Probably about his own age, she had her helmet slung from her saddlehorn, and let her shoulder-length blonde curls fly free in the steppe wind. She carried slightly different weapons: a shorter, more gently curved sword with a solid brass hilt bearing both a crossguard and a knucklebow, and a small steel crossbow held in her lap. Her eyes, pale lavender, came to rest on him. She scanned him carefully, then smiled. It was almost as if she…
Liked what she saw. Huh. That had never happened to him before. He pulled himself straight and bowed in the Jalabartan fashion. When he realized he had dropped his scythe to do so, he scrambled to snatch it back up. Rising, he saw her laughing faintly, and a man behind her staring him down intensely.
This one’s features were lighter than a Jalabartan's but darker than the girl's, and his medium-long hair and short beard were a wavy dark brown. His eyes were the same color, and they rested on Yuya's shoulder. He brought his right hand up for Yuya to clearly see. His sleeve, Yuya realized, was an uncannily modern-looking print pattern of photorealistic oak leaves, as was a nylon backpack tied among his saddlebags. And on the back of his hand…
It wasn't quite the same symbol that flapped on a Cainite banner above the column, nor the one on Yuya's shoulder. But all three were unmistakably of a kind.

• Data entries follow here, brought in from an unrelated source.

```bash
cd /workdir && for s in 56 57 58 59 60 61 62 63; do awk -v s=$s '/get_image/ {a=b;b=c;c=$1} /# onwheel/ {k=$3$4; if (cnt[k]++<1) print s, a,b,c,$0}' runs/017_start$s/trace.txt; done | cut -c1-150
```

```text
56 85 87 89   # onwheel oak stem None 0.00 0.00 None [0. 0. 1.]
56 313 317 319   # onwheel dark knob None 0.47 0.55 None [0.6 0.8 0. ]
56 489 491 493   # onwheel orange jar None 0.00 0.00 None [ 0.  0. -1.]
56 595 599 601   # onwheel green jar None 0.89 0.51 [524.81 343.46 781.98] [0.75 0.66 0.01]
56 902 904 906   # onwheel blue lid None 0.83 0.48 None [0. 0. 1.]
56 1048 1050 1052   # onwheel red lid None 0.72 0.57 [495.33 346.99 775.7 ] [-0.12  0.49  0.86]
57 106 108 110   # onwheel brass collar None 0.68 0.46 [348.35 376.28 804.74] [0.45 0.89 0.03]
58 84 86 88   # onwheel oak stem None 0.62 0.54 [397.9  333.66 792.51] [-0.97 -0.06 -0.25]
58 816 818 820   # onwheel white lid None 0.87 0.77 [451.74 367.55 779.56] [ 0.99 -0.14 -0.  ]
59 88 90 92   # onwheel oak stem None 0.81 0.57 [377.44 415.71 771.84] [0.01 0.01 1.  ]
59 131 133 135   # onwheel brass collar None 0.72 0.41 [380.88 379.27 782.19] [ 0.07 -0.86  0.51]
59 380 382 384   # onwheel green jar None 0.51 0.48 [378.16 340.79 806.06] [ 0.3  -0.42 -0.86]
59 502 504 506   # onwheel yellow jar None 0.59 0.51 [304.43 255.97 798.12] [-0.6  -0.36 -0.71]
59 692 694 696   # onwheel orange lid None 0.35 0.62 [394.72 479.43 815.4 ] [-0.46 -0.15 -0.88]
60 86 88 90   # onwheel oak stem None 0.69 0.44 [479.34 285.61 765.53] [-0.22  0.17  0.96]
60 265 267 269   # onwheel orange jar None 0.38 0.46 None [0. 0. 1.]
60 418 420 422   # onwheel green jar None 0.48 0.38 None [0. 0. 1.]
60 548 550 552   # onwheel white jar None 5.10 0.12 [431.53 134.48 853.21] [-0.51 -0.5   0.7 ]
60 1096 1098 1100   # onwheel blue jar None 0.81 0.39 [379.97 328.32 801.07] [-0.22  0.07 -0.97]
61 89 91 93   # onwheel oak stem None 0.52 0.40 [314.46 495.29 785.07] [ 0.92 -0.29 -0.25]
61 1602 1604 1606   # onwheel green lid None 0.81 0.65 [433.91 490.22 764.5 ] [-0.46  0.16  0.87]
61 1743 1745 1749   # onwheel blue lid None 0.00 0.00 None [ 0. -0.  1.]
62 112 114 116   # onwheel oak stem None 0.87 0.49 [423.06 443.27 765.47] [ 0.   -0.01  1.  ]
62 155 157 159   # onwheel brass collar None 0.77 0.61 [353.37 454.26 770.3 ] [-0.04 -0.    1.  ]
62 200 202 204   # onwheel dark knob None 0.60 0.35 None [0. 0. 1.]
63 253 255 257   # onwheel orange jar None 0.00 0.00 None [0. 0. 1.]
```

“Where’re you from, kemosabe?”
It took Yuya a moment to regain his voice. “Earth! Nihon! Hajimemashite!” He was surprised he was even able to make himself speak Japanese.
The strange Cainite warrior laughed deep. “Well, howdy do,” he replied in English. “My name's Grant; I'm from Texas. We'll have to catch up!”
Yuya's eyes followed Grant as the Cainite column rode for the outpost gates. Texas. Wasn't that something?
Well, I think I could use a cowboy, about now.